BSE remains one of the leading stories in the capital markets theme, delivering nearly 80% returns in the past year. The underlying strength comes from the strong fundamentals that have braced against weak market sentiments and regulatory tightening. With momentum on its side, the stock is poised for the next leg of the rally, experts opine.
As of Friday, April 10, the year-to-date returns for BSE shares were to the tune of 25%, and the stock hit a fresh 52-week high of Rs 3,330 in the last session, rallying for the third day in a row.
According to Trendlyne, the stock is trading above its 50-day and 200-day simple moving averages (SMAs) of Rs 2,851 or Rs 2,609, respectively.

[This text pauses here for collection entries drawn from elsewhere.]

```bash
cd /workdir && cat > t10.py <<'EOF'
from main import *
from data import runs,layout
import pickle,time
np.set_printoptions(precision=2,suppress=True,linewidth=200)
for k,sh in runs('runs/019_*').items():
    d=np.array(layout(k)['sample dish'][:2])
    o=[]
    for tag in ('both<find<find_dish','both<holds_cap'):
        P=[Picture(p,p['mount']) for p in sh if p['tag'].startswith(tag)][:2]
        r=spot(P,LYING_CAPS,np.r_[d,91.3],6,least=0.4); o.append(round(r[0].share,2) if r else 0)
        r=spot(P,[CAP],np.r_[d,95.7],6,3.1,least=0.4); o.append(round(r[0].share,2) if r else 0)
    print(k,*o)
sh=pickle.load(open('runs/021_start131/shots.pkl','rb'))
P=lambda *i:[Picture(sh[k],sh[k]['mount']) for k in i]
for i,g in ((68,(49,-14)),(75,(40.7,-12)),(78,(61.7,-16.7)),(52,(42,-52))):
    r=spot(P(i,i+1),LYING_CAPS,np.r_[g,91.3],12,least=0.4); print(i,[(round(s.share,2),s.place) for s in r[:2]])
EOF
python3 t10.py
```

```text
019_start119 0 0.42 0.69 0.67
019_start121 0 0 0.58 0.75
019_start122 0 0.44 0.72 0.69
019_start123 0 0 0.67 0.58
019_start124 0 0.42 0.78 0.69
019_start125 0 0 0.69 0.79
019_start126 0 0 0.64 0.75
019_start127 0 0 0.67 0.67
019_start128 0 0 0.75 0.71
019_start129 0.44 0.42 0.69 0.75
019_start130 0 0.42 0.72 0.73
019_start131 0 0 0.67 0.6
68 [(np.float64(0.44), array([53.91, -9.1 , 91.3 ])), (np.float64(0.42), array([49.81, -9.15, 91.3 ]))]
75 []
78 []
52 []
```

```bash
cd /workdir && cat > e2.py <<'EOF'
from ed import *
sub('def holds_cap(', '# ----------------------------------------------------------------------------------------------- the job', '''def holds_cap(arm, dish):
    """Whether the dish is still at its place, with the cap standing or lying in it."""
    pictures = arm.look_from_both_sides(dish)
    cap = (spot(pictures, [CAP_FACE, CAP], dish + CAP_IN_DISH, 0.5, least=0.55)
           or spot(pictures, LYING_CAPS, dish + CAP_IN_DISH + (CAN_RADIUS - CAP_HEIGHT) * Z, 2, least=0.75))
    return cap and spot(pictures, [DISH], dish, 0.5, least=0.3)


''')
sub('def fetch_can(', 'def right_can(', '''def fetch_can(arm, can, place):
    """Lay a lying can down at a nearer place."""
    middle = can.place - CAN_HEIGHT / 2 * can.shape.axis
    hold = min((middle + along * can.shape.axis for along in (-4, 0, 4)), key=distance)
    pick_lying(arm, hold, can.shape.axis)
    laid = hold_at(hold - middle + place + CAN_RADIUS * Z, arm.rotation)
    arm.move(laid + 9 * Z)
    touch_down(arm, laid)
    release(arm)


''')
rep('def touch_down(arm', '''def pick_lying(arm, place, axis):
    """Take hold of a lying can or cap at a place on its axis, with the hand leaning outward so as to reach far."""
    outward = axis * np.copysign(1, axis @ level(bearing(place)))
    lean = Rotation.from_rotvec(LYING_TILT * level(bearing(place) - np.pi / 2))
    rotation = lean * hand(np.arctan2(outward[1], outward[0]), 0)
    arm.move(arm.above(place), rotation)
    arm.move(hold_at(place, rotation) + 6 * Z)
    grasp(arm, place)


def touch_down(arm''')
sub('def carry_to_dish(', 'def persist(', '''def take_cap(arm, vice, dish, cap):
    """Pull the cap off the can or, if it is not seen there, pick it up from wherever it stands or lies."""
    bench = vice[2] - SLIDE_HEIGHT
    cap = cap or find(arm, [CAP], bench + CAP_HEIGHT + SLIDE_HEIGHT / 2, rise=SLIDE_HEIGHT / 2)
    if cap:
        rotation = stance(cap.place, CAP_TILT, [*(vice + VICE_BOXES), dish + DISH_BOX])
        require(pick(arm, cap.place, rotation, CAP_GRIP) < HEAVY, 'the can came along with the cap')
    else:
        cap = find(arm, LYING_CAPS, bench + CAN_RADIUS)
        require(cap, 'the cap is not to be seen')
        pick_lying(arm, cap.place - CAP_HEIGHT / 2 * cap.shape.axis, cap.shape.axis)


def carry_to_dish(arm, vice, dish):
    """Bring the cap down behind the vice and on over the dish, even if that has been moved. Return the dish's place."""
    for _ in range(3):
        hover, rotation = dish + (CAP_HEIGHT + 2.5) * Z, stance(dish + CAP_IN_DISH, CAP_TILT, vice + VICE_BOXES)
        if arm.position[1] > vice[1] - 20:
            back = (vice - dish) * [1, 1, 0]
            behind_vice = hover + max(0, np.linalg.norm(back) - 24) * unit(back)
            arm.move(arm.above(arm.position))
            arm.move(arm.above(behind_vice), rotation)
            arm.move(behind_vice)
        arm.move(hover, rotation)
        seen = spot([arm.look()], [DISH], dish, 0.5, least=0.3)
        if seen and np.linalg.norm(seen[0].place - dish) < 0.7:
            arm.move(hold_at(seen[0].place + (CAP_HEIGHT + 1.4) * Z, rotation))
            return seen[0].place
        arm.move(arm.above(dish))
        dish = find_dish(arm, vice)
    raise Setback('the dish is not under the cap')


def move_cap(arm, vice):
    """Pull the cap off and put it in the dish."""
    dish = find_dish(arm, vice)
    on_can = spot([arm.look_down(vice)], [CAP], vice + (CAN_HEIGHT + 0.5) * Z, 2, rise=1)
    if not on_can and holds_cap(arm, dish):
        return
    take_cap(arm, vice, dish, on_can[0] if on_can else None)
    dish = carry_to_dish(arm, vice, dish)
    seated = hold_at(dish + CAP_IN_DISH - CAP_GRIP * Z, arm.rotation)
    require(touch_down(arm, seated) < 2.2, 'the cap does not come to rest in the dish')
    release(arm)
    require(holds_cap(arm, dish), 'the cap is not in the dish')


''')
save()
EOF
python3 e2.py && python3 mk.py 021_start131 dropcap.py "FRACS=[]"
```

Dr Ravi Singh, Chief Research Officer from Master Capital Services, attributes BSE's stellar performance year-on-year to reasons beyond momentum and market cycles. In his view, it is more about how its business itself has evolved over the years. "Earlier, it was largely seen as a cash equities play, but that’s clearly changing now. The derivatives segment, especially Sensex and Bankex contracts, has picked up meaningfully, and that’s reflecting in both volumes and profitability," Singh said.
BSE shares' returns over the past three years stand at a whopping 2,078% compared to 36% for Nifty and 33% for the BSE Sensex stocks.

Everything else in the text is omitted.